Детство 45-53: а завтра будет счастье (Улицкая) - страница 216

(Бабуля замолкает, мнет руки, и лицо ее совсем угасает, но только на минуту.)

А ели-то хлеб все по-разному! Кто с солью, кто с водой, кто весь ломоть целиком, а кто и на всю ночь растянет. Корова у нас была, Зойка, хорошая коровка, любили мы ее, да уж она бедная зимой аж моталась от голода, а доить-то все равно доили – хоть по глотку каждой. А было молоко, мы себя богачами считали, так вот, кто с молоком, покрошит в миску и зальет… вот и вся еда, на весь день.

Богачами мы еще были из-за транзистора. Сколько помню себя – всегда тихонечко говорил. Голос Левитана и будил, и засыпали с ним. Вот когда первых раненых стали привозить да по одиноким расселять, так к соседке красивого такого, только без руки, подселили. Каждый день он этот транзистор слушать приходил. А вот как стали уже перечислять, какие города освобождены, бледнее снега сидел, слушал. Помню слезы его по щекам, как Краматорск объявили; сидит, плачет и улыбается. Отложился тогда этот город у меня в голове, все представляла, какой он, этот Краматорск, что большой мужик из-за него плачет…
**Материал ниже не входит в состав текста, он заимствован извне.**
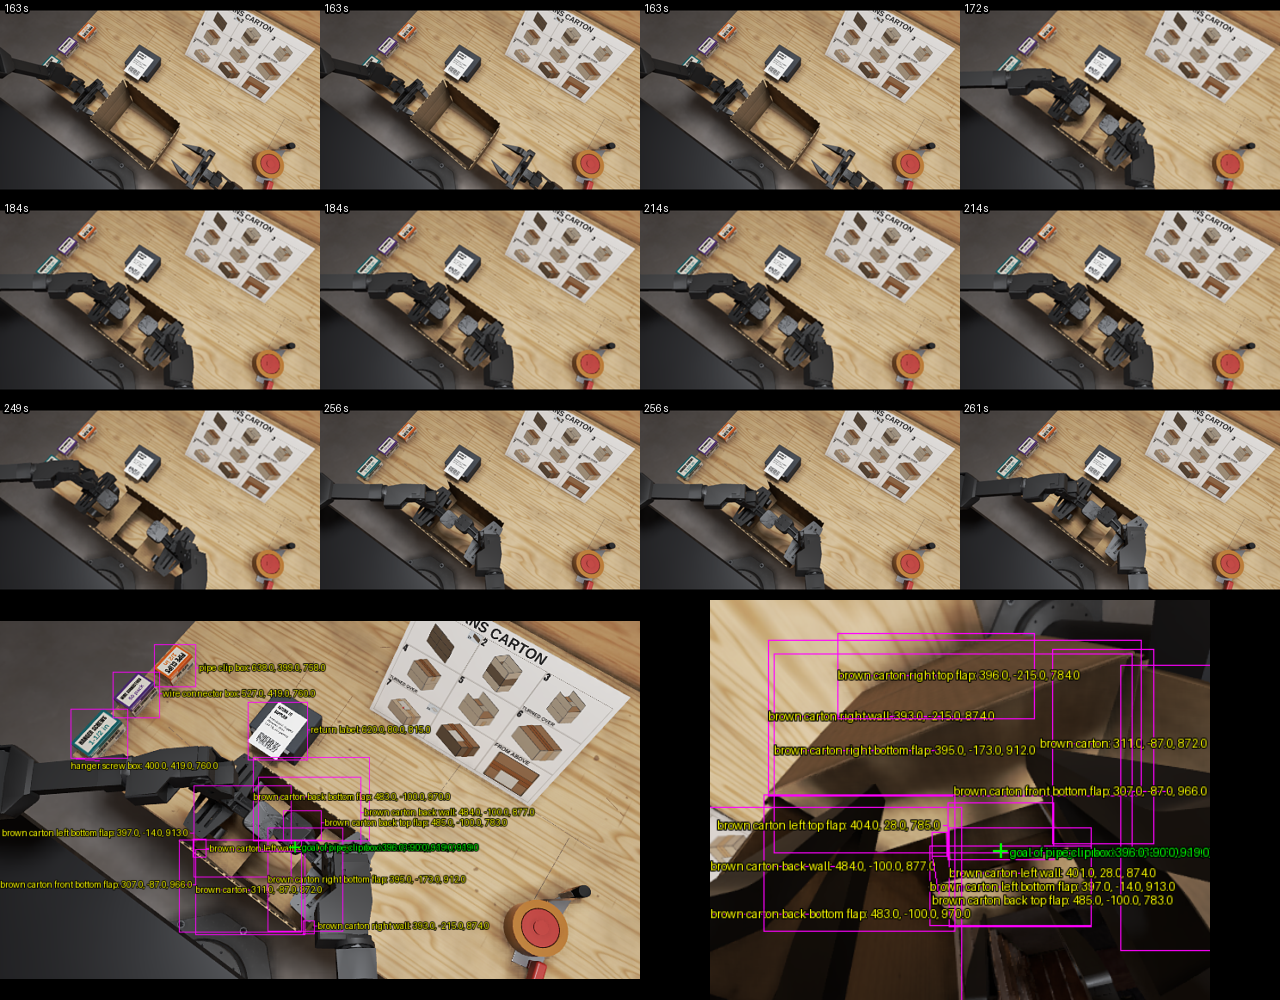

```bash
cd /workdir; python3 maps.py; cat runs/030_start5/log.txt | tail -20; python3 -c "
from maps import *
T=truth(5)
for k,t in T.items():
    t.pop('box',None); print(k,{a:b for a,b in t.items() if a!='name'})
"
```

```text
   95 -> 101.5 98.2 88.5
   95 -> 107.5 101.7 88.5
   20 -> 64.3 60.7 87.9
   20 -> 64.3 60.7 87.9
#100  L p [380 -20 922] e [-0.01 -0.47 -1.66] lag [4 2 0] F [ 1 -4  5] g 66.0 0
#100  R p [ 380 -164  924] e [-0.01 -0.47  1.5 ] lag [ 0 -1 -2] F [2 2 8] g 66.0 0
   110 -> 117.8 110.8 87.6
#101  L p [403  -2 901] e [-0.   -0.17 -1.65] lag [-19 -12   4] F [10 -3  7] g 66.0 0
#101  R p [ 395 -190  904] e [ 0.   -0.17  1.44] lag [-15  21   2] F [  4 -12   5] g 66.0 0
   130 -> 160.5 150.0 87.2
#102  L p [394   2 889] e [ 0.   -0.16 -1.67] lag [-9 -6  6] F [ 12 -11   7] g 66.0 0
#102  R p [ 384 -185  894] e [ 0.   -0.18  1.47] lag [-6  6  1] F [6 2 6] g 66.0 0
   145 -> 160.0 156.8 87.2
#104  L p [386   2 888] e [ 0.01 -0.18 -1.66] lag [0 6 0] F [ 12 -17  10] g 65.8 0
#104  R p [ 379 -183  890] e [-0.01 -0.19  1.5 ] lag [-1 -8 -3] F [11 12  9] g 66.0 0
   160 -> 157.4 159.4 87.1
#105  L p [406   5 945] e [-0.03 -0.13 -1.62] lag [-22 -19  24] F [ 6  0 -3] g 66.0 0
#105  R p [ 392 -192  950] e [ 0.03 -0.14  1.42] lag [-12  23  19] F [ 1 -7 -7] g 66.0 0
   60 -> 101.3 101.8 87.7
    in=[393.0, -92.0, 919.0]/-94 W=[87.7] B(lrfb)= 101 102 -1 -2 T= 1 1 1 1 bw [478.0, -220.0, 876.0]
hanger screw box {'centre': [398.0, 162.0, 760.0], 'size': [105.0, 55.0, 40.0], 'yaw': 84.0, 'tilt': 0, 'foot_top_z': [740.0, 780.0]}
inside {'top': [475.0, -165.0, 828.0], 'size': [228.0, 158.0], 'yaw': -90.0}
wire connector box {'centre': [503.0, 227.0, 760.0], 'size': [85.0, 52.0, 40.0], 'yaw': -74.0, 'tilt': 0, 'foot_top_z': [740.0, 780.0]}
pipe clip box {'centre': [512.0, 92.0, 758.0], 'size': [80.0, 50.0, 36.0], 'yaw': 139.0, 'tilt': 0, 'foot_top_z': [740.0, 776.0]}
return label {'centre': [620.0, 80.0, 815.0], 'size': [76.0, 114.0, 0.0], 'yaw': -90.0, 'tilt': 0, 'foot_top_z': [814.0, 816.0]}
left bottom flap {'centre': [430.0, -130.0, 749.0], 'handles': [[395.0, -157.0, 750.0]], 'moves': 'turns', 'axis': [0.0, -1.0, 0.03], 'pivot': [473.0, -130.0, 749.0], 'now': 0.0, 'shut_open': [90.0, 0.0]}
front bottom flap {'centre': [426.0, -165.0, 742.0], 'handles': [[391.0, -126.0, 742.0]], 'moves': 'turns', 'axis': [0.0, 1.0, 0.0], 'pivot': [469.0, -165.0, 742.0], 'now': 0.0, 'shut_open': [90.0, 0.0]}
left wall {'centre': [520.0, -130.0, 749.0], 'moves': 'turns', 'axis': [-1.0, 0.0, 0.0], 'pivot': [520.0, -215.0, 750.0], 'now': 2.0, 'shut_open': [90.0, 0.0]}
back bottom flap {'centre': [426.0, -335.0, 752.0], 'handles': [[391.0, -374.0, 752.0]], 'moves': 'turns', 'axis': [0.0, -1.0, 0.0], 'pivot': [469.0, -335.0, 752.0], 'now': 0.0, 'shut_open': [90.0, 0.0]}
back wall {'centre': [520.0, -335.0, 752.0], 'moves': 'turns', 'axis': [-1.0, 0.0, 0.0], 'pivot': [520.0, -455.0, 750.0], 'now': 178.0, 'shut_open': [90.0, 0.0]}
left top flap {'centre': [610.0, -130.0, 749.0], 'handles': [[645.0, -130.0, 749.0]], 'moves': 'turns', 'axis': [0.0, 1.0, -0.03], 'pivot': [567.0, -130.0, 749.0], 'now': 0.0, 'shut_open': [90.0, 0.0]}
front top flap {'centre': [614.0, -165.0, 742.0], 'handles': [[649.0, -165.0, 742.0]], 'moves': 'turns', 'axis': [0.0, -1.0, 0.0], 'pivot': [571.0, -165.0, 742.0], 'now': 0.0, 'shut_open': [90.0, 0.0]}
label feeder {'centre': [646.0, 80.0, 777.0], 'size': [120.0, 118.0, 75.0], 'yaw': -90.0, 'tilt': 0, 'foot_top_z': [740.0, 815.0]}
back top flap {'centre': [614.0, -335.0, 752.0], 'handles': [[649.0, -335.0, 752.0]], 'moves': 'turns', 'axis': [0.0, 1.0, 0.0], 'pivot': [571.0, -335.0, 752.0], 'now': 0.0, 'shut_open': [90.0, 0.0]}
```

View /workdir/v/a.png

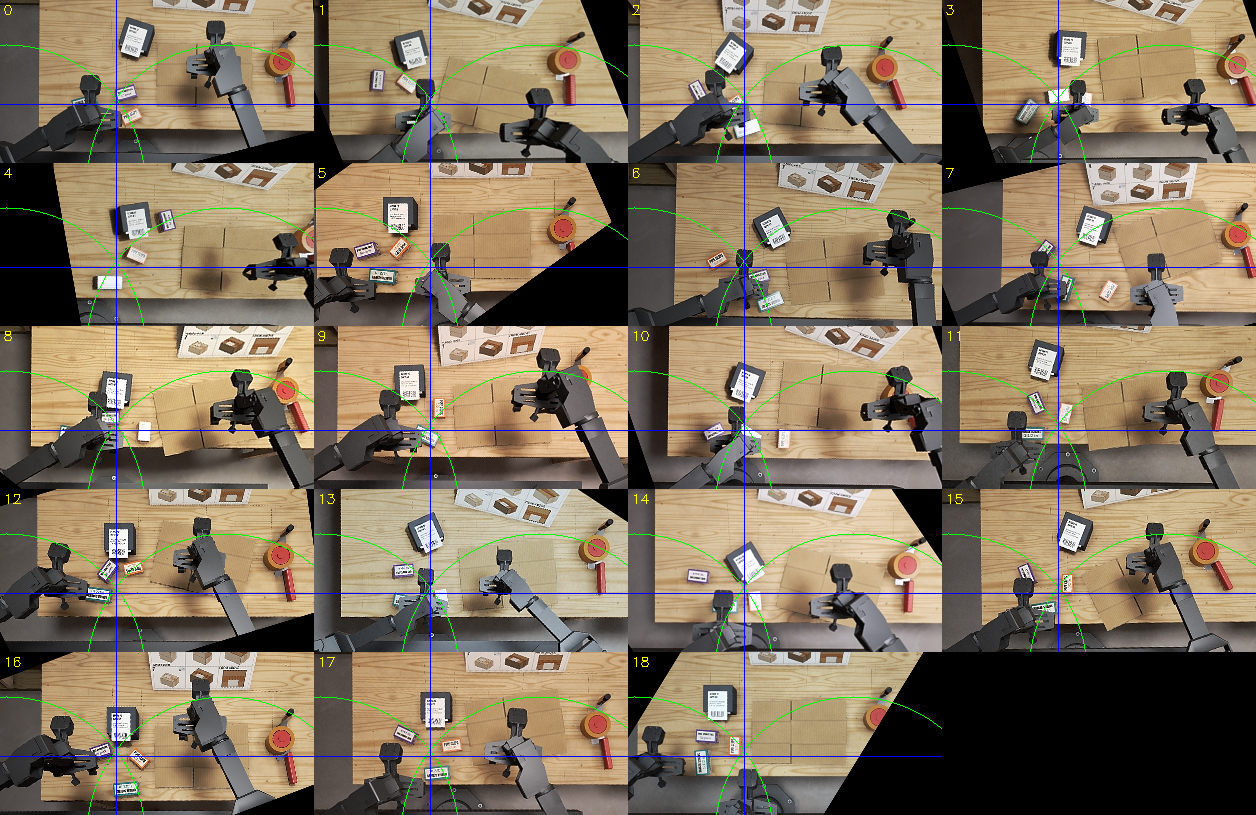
В сорок третьем пригнали чеченцев. Придет Надя, подруга моя закадычная, и зовет: «Люб, а Люб, пошли на громки». Мы и бежим на кладбище. Жуткое зрелище на городском кладбище не отталкивает, а притягивает детвору со всей округи. Люди, люди лежат вдоль всего забора. Мертвые, почти мертвые, живые и изможденные. Женщины с детьми, похожими на куклы, кто-то еле движется, кто-то плачет, кто-то снимает с трупов одежду, кто-то из последних сил эту одежду пытается оставить на себе. «Совсем не жильцы», – думает Люба, а вслух спрашивает: «За что их?» Гитлеровцы они… Но на Оторбаева некоторым целый барак под ходячих отдали, вроде и работу дадут…

Макуха спасала нас часто. Макуха – жмых от отжатых семечек, на масло отжимают все до последней капли. Сухие спрессованные отходы сжимают в большие толстые лепешки. Скотина на таком жмыхе и держалась всю зиму. Придем, встанем в дверях: «Дядь, а дядь, дай жмыху».

– Да давал же я вам, востроногие!

– Да то не мы были, дядь!

– Да и глаза одни были, и росточком такие же!

– Да не мы, ну дай, дядь!

Даст лепешку – плотную, запашистую, теплую еще. А мы, счастливые, бежим, сосем ее по очереди, вот это лакомство было!

(Морщинистое лицо бабушки озаряется, рот причмокивает, как будто вкус жмыха все еще хранится и в душе, и на губах бабы Любы.)

Из переселенных девочку Эллу запомнила еще. Тех еще в самом начале войны пригнали, много… немцы они, а мы фашистами их… целыми семьями, с Поволжья. Их вместе всех где-то селили, но некоторых по квартирам. Так у нас в классе одна такая была. Не токмо сидеть, разговаривать с ней никто не разговаривал. Или обзывались только. А мне ее жалко было. Вся чистенькая такая, мы такие никогда не ходили. Где только мылись-то они? Маленькая. Да и какая она фашистка? Я их с рогами да хвостами представляла, а эта с воротничком белым… Подсела к ней да и сдружилась. Сундук их с книгами запомнила – отец их только его и взял, вкупе с пятью ребятишками, до Киргизии трое доехало и этот огромный сундук.